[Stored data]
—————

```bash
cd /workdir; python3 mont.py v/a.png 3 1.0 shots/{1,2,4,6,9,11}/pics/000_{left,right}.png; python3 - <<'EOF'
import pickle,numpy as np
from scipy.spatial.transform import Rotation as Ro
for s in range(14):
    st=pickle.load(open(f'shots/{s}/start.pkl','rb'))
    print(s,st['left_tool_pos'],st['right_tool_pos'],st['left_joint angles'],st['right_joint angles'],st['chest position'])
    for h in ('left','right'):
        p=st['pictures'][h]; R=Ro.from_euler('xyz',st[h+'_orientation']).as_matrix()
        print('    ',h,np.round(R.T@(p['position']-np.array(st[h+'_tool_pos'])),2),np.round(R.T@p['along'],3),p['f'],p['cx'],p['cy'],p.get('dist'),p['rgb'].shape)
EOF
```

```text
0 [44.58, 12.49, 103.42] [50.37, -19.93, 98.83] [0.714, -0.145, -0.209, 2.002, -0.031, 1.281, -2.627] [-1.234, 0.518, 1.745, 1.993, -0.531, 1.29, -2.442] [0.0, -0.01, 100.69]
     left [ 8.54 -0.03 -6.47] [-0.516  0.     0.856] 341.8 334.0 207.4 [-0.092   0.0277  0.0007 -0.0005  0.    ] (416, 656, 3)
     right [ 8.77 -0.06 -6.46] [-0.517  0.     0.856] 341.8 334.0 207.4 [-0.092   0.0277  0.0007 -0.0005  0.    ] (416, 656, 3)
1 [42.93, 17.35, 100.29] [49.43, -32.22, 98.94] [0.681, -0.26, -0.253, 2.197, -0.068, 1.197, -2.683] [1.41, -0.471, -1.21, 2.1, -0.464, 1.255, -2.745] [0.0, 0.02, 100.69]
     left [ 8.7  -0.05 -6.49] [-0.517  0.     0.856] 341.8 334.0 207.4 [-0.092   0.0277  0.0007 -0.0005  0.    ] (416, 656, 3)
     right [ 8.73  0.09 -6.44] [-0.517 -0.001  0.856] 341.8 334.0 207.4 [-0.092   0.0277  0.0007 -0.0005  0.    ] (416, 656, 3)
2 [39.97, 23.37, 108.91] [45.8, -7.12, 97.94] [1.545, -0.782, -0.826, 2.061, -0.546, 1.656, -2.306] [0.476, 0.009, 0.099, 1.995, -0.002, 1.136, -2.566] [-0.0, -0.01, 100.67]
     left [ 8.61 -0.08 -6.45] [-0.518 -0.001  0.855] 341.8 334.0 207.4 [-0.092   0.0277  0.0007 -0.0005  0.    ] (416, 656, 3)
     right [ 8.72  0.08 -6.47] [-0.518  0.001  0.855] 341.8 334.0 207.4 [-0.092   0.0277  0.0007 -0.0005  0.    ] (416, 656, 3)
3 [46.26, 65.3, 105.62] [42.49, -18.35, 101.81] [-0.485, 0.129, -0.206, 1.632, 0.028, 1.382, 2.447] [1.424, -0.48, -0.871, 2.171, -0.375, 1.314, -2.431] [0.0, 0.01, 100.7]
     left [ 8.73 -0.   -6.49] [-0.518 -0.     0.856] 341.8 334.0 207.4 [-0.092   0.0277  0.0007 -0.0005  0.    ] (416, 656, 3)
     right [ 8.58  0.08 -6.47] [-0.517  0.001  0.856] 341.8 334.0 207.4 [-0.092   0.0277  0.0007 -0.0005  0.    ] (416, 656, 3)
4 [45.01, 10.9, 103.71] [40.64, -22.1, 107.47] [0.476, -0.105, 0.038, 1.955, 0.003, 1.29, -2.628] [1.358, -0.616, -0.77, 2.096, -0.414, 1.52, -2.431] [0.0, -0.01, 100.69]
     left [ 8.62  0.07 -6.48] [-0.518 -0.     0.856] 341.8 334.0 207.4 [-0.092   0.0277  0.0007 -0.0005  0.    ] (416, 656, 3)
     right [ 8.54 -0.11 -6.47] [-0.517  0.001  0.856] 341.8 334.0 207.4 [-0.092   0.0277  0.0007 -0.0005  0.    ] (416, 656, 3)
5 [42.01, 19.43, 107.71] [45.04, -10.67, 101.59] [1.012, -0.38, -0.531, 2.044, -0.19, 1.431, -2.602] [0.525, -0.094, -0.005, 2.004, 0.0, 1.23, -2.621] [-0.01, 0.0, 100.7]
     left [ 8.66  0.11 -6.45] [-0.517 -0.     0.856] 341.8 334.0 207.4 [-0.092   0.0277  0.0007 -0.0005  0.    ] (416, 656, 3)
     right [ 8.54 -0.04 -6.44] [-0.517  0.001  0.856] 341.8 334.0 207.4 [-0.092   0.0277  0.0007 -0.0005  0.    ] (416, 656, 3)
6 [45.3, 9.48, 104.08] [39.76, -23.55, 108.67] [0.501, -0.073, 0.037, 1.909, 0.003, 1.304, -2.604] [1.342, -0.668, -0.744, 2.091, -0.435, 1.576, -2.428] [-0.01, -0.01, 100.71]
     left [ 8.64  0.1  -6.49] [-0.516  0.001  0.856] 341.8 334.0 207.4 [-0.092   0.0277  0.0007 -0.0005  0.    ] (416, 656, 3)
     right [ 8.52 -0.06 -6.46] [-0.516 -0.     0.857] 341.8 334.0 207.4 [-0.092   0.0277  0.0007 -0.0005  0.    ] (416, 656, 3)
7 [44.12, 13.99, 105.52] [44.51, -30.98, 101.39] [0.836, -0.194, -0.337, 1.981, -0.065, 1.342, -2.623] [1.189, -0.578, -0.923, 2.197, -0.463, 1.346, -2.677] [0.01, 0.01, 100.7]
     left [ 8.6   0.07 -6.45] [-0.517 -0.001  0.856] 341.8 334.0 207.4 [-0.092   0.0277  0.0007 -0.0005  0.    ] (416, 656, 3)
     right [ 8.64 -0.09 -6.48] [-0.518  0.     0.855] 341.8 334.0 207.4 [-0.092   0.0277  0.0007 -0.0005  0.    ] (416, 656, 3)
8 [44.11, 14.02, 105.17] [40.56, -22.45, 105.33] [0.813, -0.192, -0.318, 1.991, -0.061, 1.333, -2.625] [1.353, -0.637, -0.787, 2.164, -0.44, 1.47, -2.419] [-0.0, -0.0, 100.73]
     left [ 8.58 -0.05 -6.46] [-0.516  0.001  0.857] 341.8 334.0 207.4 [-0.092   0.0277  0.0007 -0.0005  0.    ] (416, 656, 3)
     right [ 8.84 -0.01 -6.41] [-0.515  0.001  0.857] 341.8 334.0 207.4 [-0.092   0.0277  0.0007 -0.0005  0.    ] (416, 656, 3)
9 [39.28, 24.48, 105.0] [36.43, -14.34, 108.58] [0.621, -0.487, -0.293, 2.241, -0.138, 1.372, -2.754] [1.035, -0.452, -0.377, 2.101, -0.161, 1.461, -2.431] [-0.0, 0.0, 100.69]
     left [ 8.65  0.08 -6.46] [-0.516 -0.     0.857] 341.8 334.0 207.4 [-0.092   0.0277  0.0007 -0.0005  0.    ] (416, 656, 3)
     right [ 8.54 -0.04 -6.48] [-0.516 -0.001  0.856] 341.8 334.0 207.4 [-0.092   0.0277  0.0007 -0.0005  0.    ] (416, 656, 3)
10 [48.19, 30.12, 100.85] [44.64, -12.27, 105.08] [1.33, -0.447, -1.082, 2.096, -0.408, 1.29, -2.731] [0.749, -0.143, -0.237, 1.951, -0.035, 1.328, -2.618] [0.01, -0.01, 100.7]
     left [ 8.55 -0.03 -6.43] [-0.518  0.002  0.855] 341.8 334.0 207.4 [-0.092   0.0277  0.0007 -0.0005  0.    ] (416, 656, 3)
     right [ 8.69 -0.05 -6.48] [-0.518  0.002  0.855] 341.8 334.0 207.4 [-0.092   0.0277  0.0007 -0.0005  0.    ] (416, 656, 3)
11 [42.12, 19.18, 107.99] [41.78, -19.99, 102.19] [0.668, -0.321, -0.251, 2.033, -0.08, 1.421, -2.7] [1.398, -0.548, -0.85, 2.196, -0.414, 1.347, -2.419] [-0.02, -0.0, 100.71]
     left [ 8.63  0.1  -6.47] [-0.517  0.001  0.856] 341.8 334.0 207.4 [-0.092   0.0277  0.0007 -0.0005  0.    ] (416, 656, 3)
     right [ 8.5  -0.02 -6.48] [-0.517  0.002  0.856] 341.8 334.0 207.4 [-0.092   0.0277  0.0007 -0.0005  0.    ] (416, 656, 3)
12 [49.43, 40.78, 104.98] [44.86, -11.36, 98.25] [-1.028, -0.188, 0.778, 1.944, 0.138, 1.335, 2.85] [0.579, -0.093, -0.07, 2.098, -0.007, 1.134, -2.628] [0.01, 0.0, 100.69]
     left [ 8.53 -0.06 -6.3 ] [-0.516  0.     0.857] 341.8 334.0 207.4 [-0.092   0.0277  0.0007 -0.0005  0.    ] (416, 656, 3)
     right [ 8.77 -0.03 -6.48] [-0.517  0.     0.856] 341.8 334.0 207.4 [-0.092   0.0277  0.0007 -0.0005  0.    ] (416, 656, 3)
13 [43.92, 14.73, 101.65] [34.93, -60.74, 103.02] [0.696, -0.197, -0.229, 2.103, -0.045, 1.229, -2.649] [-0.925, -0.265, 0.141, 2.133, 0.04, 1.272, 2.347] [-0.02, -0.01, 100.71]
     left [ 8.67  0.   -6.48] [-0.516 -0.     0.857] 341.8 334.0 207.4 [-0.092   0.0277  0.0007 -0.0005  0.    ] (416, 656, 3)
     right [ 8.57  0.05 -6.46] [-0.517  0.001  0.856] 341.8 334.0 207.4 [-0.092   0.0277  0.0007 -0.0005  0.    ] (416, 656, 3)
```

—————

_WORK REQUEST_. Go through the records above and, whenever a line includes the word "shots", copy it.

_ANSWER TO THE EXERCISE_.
cd /workdir; python3 mont.py v/a.png 3 1.0 shots/{1,2,4,6,9,11}/pics/000_{left,right}.png; python3 - <<'EOF'
    st=pickle.load(open(f'shots/{s}/start.pkl','rb'))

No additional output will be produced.